A meeting of the Onondaga County Bar association will be held at 10 a. m. to-morrow at the General Term rooms, to make arrangements for attending Judge Comstock's funeral.
George Franklin Comstock was born at Williamstown, Oswego county, N. Y., August 24, 1811, and was therefore 81 years of age. His father, Serajah Comstock, served through the Revolutionary war. His early years were marked by a love of reading and study and he had a strong desire for higher education. He was graduated with high honor at Union college in 1834, and then for a time taught the ancient languages in a classical school at Utica. All his leisure was devoted to the study of law. In 1835 he entered the law office of Noxon & Leavenworth in this city, one of the then leading law firms in the State. Mr. Comstock completed his legal course as a student, and was admitted to the bar September, 1836. He became a member of the law firm of Noxon, Leavenworth & Comstock, which continued many years. After its dissolution he was at the head of several firms, or practiced by himself.
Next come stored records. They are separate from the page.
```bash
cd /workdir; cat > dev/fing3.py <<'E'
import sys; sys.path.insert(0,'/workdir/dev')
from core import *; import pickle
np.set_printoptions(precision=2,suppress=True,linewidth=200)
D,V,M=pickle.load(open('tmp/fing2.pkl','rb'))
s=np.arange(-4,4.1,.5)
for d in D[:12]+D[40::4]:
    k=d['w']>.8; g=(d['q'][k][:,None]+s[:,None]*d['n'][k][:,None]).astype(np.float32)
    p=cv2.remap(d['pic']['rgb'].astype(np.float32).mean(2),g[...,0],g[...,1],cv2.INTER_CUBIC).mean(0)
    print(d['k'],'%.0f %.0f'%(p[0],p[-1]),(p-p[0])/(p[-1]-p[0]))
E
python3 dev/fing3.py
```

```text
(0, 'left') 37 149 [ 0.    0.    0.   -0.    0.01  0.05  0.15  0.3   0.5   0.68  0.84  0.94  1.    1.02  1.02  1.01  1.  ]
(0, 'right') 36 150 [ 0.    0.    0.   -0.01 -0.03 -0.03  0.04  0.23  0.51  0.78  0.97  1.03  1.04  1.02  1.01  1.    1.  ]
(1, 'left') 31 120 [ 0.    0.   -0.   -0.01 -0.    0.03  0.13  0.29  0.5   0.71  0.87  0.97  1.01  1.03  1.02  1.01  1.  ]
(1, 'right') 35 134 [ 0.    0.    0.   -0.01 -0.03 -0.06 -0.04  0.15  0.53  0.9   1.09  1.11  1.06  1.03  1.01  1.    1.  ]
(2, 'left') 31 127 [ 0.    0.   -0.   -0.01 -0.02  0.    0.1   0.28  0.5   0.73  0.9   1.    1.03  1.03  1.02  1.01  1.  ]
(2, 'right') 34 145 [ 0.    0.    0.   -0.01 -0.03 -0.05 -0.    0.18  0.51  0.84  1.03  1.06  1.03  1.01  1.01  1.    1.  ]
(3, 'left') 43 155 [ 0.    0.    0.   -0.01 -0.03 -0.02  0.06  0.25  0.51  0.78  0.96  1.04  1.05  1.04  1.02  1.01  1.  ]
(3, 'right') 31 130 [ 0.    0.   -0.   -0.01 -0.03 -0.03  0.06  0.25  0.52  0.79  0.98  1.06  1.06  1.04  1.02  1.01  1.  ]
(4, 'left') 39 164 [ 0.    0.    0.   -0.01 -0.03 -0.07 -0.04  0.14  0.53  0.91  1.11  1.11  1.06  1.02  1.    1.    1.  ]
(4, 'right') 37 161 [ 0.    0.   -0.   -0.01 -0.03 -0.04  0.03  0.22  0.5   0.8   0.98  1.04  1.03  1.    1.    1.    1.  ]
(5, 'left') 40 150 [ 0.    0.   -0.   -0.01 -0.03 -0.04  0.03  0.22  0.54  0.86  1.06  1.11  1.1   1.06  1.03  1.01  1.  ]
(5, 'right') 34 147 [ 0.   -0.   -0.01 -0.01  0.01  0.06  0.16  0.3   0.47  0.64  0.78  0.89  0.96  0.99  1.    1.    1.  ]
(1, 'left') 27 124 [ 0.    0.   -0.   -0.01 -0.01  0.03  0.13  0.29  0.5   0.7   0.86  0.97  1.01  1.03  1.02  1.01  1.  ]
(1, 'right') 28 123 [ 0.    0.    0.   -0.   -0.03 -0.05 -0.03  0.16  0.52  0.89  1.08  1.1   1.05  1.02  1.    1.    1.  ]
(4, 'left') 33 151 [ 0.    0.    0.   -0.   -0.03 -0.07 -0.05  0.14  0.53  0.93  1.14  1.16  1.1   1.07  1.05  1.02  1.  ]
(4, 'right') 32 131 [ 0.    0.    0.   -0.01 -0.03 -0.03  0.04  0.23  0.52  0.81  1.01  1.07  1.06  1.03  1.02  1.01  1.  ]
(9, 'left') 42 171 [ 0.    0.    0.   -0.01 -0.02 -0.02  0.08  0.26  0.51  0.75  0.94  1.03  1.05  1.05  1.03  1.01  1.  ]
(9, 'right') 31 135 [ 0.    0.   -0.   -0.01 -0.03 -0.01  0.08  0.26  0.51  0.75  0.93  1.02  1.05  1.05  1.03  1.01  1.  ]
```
Devoting himself with energy to the practice of his profession, Mr. Comstock closely studied at the same time the fundamental principles of law. In 1847 he had attained such a reputation for legal acumen and research that he was appointed by Governor Young Reporter of the Court of Appeals. The first four volumes of the New York reports were his three years' work, and meanwhile he continued his law studies actively. His reputation as a lawyer was now fixed, and his counsel was often sought, especially in the higher courts. In 1840 he aided in organizing the Syracuse Savings bank, and was one of the incorporators. President Fillmore called him to the office of Soliciter of the Treasury of the United States in 1852, and he served during the remainder of the Presidential term. He later became affiliated with the Native American party, which nominated and elected him one of the judges of the Court of Appeals in1855. At the close of his term of service on the bench the country was excited with political discussions, which preceded the civil war. The old Whig party had ceased to exist and many conservative Whigs joined their political fortunes with the Democrats and acted with that party for the rest of their days. His name was presented for re-election to the Court of Appeals on the Democratic ticket in 1861, and he was defeated with all the candidates of that party. This Judge Comstock always after considered a fortunate event. With the increased distinction resulting from his judicial decisions, he was recognized throughout New York as a leader at the bar. His aid was sought in cases involving the most important principles and the largest interests, but he took time to edit a new edition of Kent's Commentaries, at the solicitation of the heirs of the Chancellor.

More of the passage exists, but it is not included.